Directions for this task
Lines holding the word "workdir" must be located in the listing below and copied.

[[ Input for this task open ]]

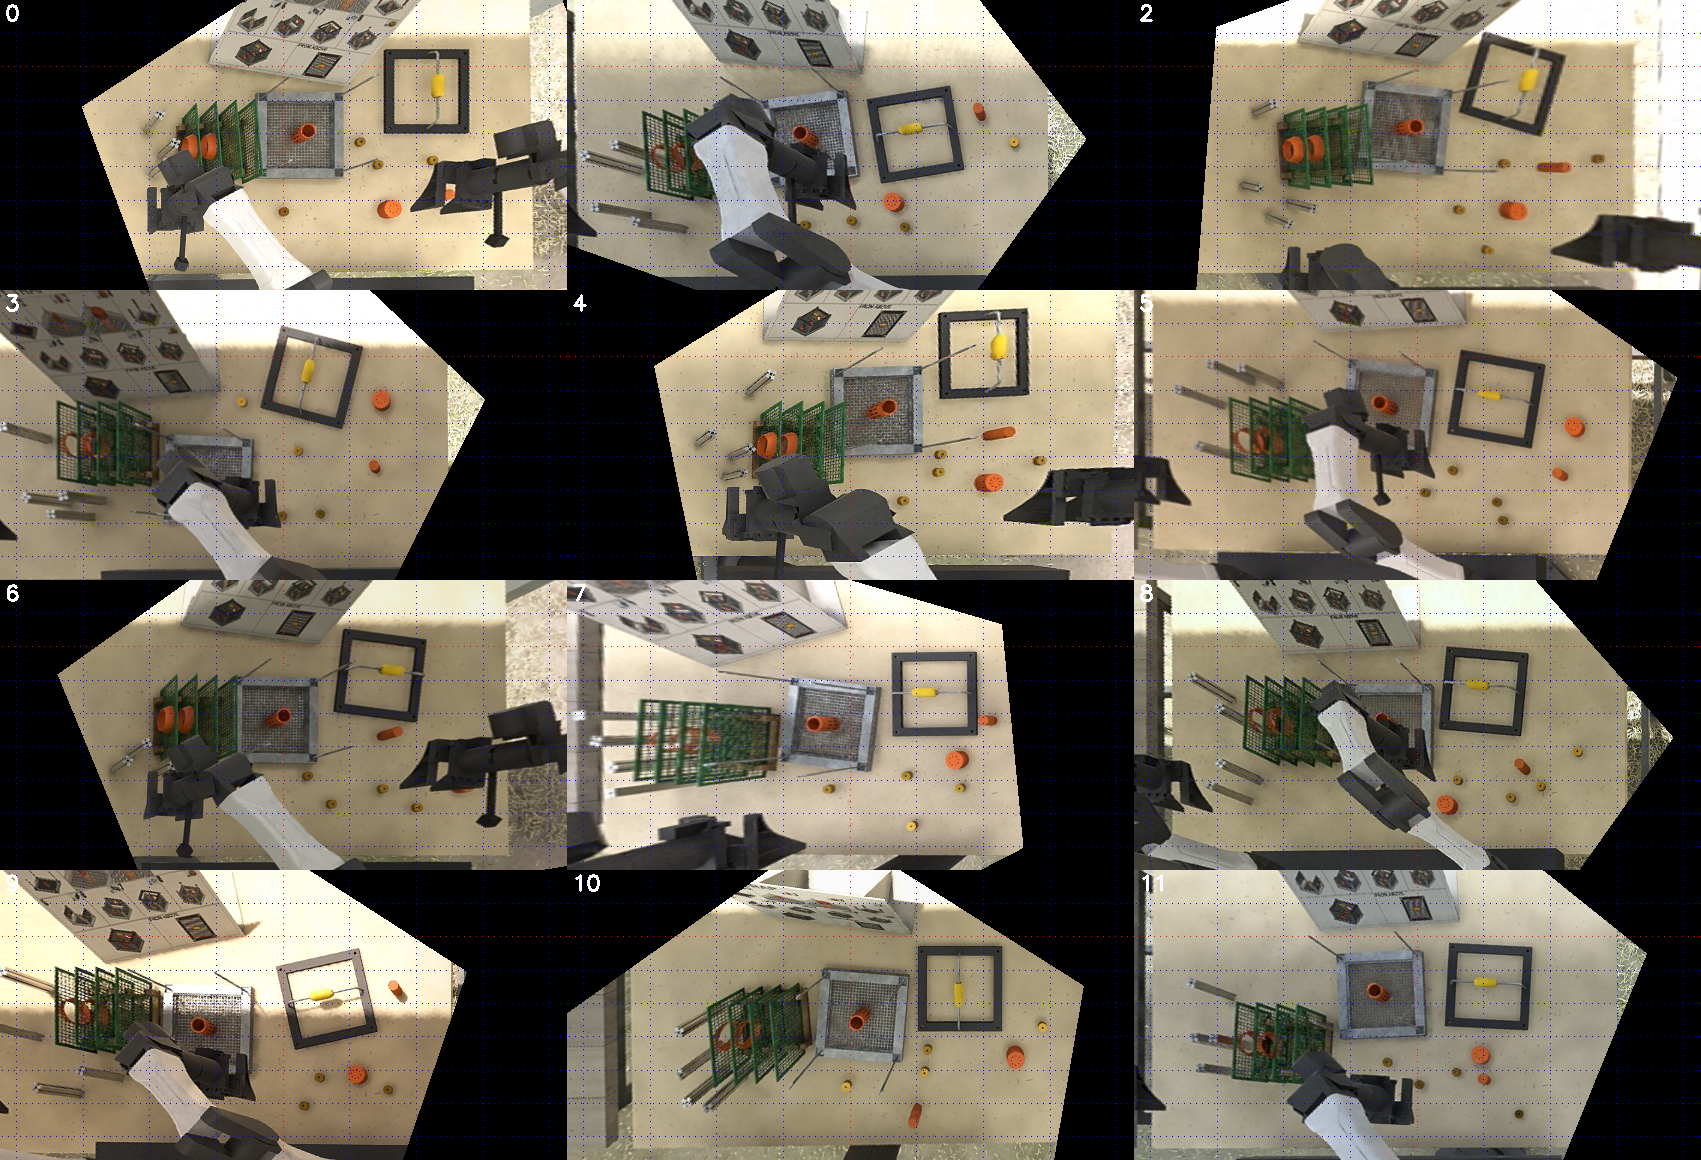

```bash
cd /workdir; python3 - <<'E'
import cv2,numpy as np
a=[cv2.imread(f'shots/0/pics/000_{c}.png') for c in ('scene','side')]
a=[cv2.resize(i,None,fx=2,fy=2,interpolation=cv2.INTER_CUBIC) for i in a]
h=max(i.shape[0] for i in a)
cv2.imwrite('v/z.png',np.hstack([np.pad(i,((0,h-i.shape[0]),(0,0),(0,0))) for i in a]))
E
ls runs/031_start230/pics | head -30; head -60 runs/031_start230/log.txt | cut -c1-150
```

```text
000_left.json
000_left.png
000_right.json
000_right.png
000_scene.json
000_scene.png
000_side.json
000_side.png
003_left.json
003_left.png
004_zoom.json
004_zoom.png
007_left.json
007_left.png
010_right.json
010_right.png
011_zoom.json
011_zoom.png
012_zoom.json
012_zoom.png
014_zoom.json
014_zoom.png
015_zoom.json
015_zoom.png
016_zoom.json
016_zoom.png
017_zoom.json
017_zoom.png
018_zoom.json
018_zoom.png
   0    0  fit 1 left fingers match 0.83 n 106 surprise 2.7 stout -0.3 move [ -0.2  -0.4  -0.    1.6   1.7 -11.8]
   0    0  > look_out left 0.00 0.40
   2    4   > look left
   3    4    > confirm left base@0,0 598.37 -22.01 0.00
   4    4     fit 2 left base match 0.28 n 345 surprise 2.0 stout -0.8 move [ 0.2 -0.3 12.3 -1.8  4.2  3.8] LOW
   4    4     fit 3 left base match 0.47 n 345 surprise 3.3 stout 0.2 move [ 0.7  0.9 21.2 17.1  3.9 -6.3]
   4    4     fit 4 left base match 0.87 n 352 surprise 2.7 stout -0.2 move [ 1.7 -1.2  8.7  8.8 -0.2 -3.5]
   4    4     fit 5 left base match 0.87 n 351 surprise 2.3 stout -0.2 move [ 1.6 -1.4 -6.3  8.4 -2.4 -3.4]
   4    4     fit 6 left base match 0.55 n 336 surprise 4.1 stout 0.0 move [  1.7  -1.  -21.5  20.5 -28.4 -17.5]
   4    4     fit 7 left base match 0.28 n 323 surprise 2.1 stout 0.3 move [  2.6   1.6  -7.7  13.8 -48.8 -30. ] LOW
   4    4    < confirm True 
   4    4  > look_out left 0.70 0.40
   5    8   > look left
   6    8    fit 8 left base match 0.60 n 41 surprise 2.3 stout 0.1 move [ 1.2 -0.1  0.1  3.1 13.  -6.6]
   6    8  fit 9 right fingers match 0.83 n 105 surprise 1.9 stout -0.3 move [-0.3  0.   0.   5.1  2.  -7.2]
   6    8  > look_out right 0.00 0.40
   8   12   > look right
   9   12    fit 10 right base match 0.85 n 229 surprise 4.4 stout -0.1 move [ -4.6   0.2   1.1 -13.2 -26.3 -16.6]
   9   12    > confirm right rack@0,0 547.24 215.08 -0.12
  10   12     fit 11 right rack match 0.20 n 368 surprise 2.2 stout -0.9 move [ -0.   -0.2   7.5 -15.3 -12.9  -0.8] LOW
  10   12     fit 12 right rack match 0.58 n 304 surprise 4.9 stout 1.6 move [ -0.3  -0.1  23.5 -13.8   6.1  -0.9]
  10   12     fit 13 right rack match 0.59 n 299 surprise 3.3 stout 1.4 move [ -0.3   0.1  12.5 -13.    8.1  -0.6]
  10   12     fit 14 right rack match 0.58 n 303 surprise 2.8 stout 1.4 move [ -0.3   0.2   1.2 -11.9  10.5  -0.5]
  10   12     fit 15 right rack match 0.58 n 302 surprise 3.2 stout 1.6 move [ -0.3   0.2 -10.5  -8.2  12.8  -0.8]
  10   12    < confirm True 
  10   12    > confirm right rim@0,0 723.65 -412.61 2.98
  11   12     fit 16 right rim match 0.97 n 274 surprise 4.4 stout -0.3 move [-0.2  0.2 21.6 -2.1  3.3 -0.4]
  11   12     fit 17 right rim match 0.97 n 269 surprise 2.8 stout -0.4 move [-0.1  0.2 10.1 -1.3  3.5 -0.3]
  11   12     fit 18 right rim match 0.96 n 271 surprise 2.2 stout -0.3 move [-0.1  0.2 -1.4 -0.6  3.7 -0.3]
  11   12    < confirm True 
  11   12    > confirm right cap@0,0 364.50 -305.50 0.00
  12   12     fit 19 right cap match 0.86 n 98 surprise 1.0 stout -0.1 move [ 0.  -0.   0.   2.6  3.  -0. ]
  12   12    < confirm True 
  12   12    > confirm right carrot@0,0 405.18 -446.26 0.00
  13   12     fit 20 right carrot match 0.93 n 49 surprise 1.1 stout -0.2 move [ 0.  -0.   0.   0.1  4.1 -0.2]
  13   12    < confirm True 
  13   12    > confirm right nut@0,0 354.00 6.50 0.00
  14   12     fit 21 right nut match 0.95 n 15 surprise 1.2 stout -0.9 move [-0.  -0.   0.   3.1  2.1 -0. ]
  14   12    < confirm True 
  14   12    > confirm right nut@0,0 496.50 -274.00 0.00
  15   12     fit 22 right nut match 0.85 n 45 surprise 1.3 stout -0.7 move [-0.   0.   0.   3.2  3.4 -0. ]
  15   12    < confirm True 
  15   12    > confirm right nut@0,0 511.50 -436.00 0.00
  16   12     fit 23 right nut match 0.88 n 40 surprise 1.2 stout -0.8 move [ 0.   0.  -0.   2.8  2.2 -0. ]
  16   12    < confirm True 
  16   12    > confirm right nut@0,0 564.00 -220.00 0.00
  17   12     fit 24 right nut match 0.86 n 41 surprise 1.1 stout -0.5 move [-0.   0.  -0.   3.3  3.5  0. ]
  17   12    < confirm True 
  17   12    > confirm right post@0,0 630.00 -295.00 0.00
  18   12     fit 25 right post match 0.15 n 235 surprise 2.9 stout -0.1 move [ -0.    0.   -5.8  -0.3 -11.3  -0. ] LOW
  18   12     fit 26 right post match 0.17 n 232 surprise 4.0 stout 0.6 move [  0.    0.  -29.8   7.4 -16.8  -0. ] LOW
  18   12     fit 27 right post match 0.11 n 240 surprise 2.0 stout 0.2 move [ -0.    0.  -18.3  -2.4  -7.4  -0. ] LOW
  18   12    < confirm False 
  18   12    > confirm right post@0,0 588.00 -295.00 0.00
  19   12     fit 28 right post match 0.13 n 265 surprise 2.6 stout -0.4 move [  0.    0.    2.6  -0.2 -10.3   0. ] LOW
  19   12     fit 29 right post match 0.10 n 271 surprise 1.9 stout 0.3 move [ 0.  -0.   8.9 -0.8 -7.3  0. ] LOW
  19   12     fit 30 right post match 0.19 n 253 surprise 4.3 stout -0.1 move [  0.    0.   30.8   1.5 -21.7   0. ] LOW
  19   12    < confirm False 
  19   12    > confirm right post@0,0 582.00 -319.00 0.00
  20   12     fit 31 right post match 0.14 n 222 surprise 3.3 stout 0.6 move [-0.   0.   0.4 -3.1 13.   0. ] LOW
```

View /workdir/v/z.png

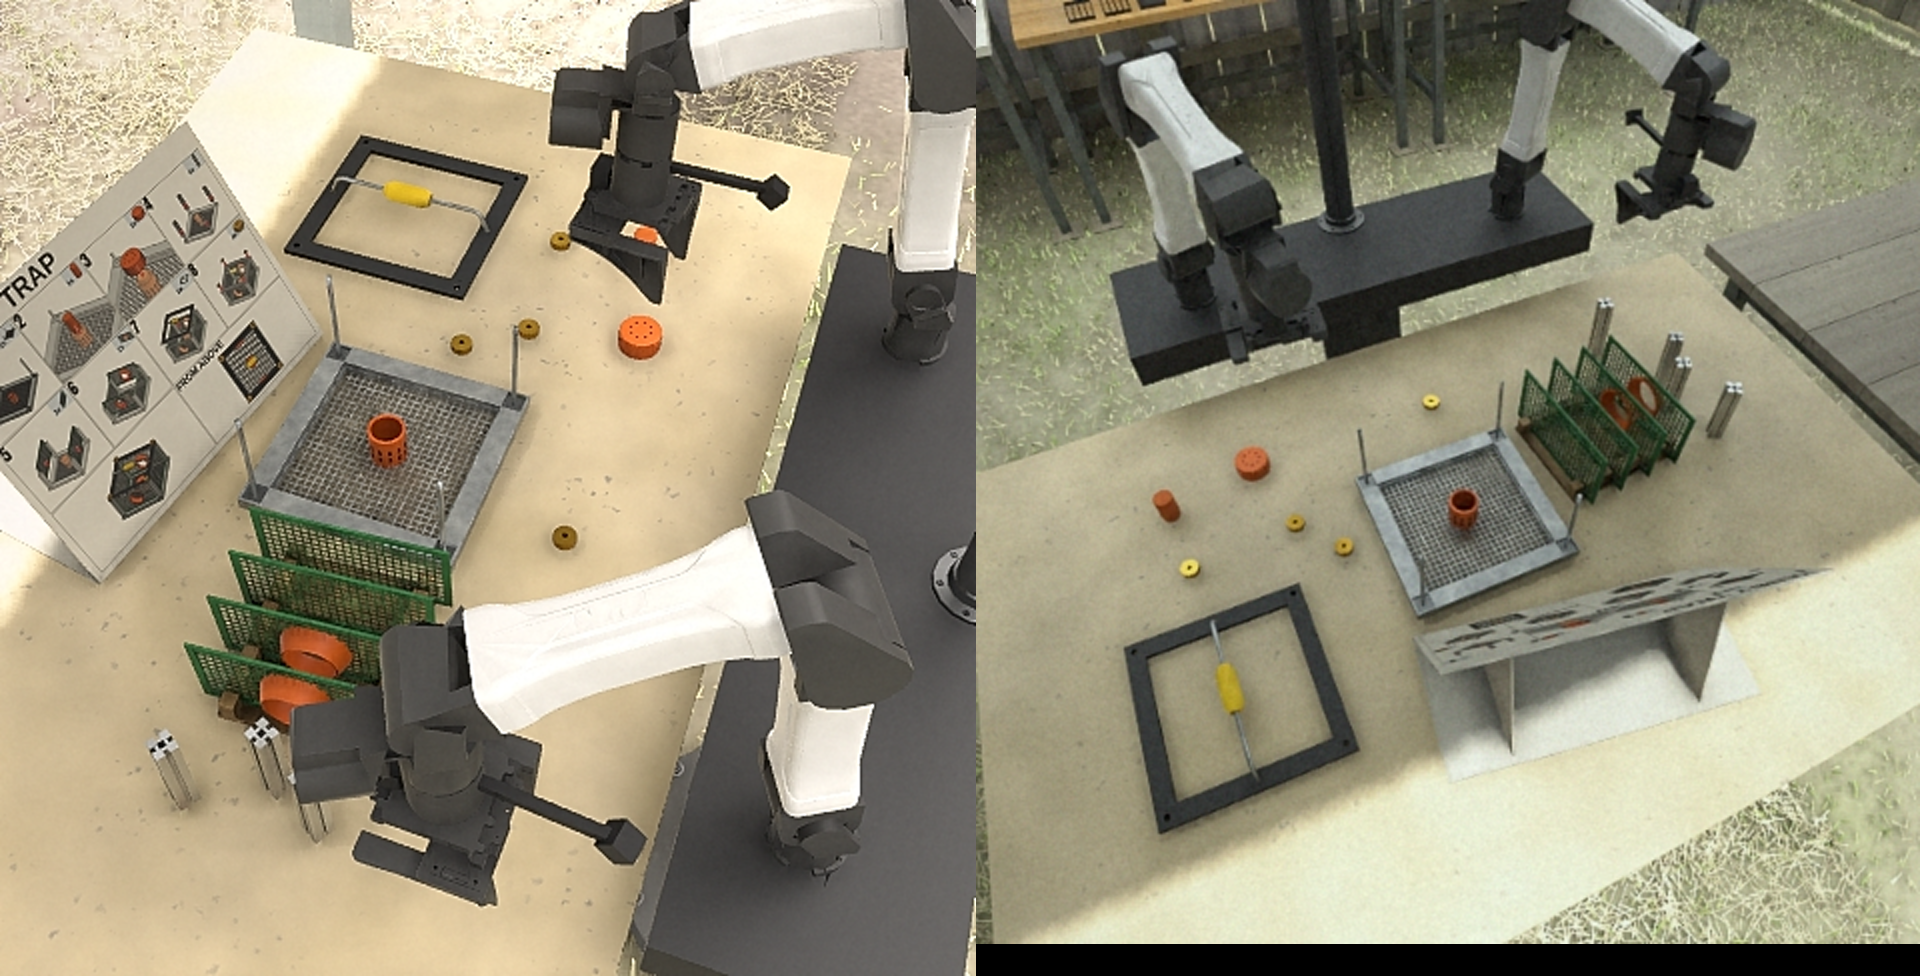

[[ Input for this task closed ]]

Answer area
cd /workdir; python3 - <<'E'
View /workdir/v/z.png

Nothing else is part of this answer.